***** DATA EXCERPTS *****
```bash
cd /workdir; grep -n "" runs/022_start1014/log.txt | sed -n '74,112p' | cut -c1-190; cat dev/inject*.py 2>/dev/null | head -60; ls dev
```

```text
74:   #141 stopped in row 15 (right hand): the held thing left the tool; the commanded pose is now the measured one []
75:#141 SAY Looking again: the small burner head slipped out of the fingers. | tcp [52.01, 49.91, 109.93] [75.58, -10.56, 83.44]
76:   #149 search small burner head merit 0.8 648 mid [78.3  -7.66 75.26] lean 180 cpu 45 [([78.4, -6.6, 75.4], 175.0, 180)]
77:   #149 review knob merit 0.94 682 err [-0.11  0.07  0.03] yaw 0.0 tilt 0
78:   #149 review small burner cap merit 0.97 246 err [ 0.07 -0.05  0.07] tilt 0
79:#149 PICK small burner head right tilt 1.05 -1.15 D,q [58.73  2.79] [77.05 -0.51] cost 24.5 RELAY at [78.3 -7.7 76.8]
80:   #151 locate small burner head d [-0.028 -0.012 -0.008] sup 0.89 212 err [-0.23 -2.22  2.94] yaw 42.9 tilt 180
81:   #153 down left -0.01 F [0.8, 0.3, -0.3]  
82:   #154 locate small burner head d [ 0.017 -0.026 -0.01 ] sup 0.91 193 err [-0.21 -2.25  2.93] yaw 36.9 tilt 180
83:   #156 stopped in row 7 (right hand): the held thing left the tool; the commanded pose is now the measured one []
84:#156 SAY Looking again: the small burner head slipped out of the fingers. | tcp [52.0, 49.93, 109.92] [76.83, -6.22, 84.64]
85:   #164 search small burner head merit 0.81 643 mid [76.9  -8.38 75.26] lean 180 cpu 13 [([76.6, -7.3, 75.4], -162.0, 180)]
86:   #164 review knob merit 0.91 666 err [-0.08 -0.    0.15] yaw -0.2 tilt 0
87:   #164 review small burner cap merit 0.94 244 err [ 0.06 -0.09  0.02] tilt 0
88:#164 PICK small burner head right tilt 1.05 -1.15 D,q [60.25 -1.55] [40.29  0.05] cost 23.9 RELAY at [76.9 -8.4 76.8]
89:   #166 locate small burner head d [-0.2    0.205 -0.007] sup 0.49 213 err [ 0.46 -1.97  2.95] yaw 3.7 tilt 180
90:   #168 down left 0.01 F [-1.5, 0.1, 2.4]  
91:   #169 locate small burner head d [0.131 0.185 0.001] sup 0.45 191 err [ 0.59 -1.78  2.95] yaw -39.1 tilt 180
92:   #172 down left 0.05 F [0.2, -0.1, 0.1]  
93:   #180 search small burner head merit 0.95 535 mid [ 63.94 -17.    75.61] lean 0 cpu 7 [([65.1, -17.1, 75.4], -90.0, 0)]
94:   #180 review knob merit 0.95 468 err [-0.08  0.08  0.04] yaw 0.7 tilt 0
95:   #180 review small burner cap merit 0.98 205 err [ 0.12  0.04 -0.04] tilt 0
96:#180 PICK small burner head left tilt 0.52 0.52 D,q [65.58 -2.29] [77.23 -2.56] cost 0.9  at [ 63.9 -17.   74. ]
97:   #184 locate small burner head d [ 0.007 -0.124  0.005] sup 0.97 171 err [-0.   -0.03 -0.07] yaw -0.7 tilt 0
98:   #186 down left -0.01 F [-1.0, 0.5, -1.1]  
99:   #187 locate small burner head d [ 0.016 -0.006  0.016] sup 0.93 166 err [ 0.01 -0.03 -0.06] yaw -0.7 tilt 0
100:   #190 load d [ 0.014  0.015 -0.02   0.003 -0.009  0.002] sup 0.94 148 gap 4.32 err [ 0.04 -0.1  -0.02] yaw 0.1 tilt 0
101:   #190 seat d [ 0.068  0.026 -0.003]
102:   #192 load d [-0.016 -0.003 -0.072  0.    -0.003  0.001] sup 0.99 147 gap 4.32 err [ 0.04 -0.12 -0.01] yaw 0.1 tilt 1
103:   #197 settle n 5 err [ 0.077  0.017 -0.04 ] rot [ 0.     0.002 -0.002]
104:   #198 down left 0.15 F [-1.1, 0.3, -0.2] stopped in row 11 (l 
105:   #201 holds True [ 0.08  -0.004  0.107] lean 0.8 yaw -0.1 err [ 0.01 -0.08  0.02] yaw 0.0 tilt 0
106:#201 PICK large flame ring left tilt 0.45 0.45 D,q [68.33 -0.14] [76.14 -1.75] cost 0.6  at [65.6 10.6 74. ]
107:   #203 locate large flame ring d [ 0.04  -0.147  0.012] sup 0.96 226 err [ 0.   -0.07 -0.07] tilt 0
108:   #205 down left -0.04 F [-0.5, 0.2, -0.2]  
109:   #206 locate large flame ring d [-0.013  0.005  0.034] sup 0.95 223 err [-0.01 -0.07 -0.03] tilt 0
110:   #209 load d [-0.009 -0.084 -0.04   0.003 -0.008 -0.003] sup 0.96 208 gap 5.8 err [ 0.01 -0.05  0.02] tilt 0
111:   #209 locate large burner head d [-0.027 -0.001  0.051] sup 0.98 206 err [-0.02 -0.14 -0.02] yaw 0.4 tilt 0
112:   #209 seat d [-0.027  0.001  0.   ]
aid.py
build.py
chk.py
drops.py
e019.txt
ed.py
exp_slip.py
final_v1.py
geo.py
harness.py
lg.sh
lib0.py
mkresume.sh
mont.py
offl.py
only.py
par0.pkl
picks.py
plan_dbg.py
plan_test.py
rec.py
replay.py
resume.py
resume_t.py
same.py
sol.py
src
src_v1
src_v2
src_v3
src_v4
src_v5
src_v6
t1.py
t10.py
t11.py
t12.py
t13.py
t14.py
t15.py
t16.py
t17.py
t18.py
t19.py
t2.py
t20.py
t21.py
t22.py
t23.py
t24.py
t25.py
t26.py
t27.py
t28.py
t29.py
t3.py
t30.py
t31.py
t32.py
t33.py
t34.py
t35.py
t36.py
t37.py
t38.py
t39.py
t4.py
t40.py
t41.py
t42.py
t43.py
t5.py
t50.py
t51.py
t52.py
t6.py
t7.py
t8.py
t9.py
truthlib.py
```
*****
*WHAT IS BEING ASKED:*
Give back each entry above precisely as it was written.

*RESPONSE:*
```bash
cd /workdir; grep -n "" runs/022_start1014/log.txt | sed -n '74,112p' | cut -c1-190; cat dev/inject*.py 2>/dev/null | head -60; ls dev
```

```text
74:   #141 stopped in row 15 (right hand): the held thing left the tool; the commanded pose is now the measured one []
75:#141 SAY Looking again: the small burner head slipped out of the fingers. | tcp [52.01, 49.91, 109.93] [75.58, -10.56, 83.44]
76:   #149 search small burner head merit 0.8 648 mid [78.3  -7.66 75.26] lean 180 cpu 45 [([78.4, -6.6, 75.4], 175.0, 180)]
77:   #149 review knob merit 0.94 682 err [-0.11  0.07  0.03] yaw 0.0 tilt 0
78:   #149 review small burner cap merit 0.97 246 err [ 0.07 -0.05  0.07] tilt 0
79:#149 PICK small burner head right tilt 1.05 -1.15 D,q [58.73  2.79] [77.05 -0.51] cost 24.5 RELAY at [78.3 -7.7 76.8]
80:   #151 locate small burner head d [-0.028 -0.012 -0.008] sup 0.89 212 err [-0.23 -2.22  2.94] yaw 42.9 tilt 180
81:   #153 down left -0.01 F [0.8, 0.3, -0.3]  
82:   #154 locate small burner head d [ 0.017 -0.026 -0.01 ] sup 0.91 193 err [-0.21 -2.25  2.93] yaw 36.9 tilt 180
83:   #156 stopped in row 7 (right hand): the held thing left the tool; the commanded pose is now the measured one []
84:#156 SAY Looking again: the small burner head slipped out of the fingers. | tcp [52.0, 49.93, 109.92] [76.83, -6.22, 84.64]
85:   #164 search small burner head merit 0.81 643 mid [76.9  -8.38 75.26] lean 180 cpu 13 [([76.6, -7.3, 75.4], -162.0, 180)]
86:   #164 review knob merit 0.91 666 err [-0.08 -0.    0.15] yaw -0.2 tilt 0
87:   #164 review small burner cap merit 0.94 244 err [ 0.06 -0.09  0.02] tilt 0
88:#164 PICK small burner head right tilt 1.05 -1.15 D,q [60.25 -1.55] [40.29  0.05] cost 23.9 RELAY at [76.9 -8.4 76.8]
89:   #166 locate small burner head d [-0.2    0.205 -0.007] sup 0.49 213 err [ 0.46 -1.97  2.95] yaw 3.7 tilt 180
90:   #168 down left 0.01 F [-1.5, 0.1, 2.4]  
91:   #169 locate small burner head d [0.131 0.185 0.001] sup 0.45 191 err [ 0.59 -1.78  2.95] yaw -39.1 tilt 180
92:   #172 down left 0.05 F [0.2, -0.1, 0.1]  
93:   #180 search small burner head merit 0.95 535 mid [ 63.94 -17.    75.61] lean 0 cpu 7 [([65.1, -17.1, 75.4], -90.0, 0)]
94:   #180 review knob merit 0.95 468 err [-0.08  0.08  0.04] yaw 0.7 tilt 0
95:   #180 review small burner cap merit 0.98 205 err [ 0.12  0.04 -0.04] tilt 0
96:#180 PICK small burner head left tilt 0.52 0.52 D,q [65.58 -2.29] [77.23 -2.56] cost 0.9  at [ 63.9 -17.   74. ]
97:   #184 locate small burner head d [ 0.007 -0.124  0.005] sup 0.97 171 err [-0.   -0.03 -0.07] yaw -0.7 tilt 0
98:   #186 down left -0.01 F [-1.0, 0.5, -1.1]  
99:   #187 locate small burner head d [ 0.016 -0.006  0.016] sup 0.93 166 err [ 0.01 -0.03 -0.06] yaw -0.7 tilt 0
100:   #190 load d [ 0.014  0.015 -0.02   0.003 -0.009  0.002] sup 0.94 148 gap 4.32 err [ 0.04 -0.1  -0.02] yaw 0.1 tilt 0
101:   #190 seat d [ 0.068  0.026 -0.003]
102:   #192 load d [-0.016 -0.003 -0.072  0.    -0.003  0.001] sup 0.99 147 gap 4.32 err [ 0.04 -0.12 -0.01] yaw 0.1 tilt 1
103:   #197 settle n 5 err [ 0.077  0.017 -0.04 ] rot [ 0.     0.002 -0.002]
104:   #198 down left 0.15 F [-1.1, 0.3, -0.2] stopped in row 11 (l 
105:   #201 holds True [ 0.08  -0.004  0.107] lean 0.8 yaw -0.1 err [ 0.01 -0.08  0.02] yaw 0.0 tilt 0
106:#201 PICK large flame ring left tilt 0.45 0.45 D,q [68.33 -0.14] [76.14 -1.75] cost 0.6  at [65.6 10.6 74. ]
107:   #203 locate large flame ring d [ 0.04  -0.147  0.012] sup 0.96 226 err [ 0.   -0.07 -0.07] tilt 0
108:   #205 down left -0.04 F [-0.5, 0.2, -0.2]  
109:   #206 locate large flame ring d [-0.013  0.005  0.034] sup 0.95 223 err [-0.01 -0.07 -0.03] tilt 0
110:   #209 load d [-0.009 -0.084 -0.04   0.003 -0.008 -0.003] sup 0.96 208 gap 5.8 err [ 0.01 -0.05  0.02] tilt 0
111:   #209 locate large burner head d [-0.027 -0.001  0.051] sup 0.98 206 err [-0.02 -0.14 -0.02] yaw 0.4 tilt 0
112:   #209 seat d [-0.027  0.001  0.   ]
aid.py
build.py
chk.py
drops.py
e019.txt
ed.py
exp_slip.py
final_v1.py
geo.py
harness.py
lg.sh
lib0.py
mkresume.sh
mont.py
offl.py
only.py
par0.pkl
picks.py
plan_dbg.py
plan_test.py
rec.py
replay.py
resume.py
resume_t.py
same.py
sol.py
src
src_v1
src_v2
src_v3
src_v4
src_v5
src_v6
t1.py
t10.py
t11.py
t12.py
t13.py
t14.py
t15.py
t16.py
t17.py
t18.py
t19.py
t2.py
t20.py
t21.py
t22.py
t23.py
t24.py
t25.py
t26.py
t27.py
t28.py
t29.py
t3.py
t30.py
t31.py
t32.py
t33.py
t34.py
t35.py
t36.py
t37.py
t38.py
t39.py
t4.py
t40.py
t41.py
t42.py
t43.py
t5.py
t50.py
t51.py
t52.py
t6.py
t7.py
t8.py
t9.py
truthlib.py
```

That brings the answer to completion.